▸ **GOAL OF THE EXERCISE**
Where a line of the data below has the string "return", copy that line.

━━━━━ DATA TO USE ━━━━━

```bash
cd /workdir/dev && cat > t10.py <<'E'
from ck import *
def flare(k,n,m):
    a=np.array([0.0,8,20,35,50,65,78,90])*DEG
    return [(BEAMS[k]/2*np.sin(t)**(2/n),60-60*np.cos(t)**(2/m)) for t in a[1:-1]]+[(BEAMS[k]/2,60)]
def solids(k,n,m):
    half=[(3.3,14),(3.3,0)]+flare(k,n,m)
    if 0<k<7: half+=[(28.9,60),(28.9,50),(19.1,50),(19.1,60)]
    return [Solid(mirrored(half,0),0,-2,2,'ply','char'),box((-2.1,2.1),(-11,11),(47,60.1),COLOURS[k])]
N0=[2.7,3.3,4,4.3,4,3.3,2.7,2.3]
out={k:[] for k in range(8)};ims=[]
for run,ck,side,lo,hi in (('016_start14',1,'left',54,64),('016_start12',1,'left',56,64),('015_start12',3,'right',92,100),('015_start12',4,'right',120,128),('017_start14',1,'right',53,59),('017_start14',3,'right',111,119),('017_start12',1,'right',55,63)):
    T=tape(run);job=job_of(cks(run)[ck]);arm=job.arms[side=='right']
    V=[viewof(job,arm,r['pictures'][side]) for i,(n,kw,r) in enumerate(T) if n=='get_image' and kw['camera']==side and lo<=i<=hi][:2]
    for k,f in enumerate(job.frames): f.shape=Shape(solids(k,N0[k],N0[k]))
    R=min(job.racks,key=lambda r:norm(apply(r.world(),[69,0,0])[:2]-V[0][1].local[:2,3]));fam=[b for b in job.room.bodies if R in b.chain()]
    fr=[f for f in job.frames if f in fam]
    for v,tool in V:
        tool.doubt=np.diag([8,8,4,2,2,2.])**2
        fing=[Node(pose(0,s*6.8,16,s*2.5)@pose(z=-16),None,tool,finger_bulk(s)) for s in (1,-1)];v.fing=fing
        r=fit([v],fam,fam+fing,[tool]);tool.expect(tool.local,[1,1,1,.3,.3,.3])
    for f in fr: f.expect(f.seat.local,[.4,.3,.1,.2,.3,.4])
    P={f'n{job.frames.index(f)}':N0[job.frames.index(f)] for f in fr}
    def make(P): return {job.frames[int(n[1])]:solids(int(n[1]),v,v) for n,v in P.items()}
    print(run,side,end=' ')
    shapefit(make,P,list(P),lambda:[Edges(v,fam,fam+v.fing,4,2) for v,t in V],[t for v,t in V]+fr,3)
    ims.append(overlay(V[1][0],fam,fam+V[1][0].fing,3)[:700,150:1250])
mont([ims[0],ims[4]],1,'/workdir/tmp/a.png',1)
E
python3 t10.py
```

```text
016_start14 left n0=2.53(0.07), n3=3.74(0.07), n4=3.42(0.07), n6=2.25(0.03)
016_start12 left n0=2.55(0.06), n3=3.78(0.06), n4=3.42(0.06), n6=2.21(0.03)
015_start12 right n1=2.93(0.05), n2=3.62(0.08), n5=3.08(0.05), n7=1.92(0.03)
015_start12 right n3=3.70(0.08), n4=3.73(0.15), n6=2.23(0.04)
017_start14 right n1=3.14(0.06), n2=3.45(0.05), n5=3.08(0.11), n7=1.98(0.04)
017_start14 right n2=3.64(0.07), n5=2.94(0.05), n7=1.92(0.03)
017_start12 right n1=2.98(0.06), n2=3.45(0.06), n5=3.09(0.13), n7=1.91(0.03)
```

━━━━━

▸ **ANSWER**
    return [(BEAMS[k]/2*np.sin(t)**(2/n),60-60*np.cos(t)**(2/m)) for t in a[1:-1]]+[(BEAMS[k]/2,60)]
    return [Solid(mirrored(half,0),0,-2,2,'ply','char'),box((-2.1,2.1),(-11,11),(47,60.1),COLOURS[k])]
    def make(P): return {job.frames[int(n[1])]:solids(int(n[1]),v,v) for n,v in P.items()}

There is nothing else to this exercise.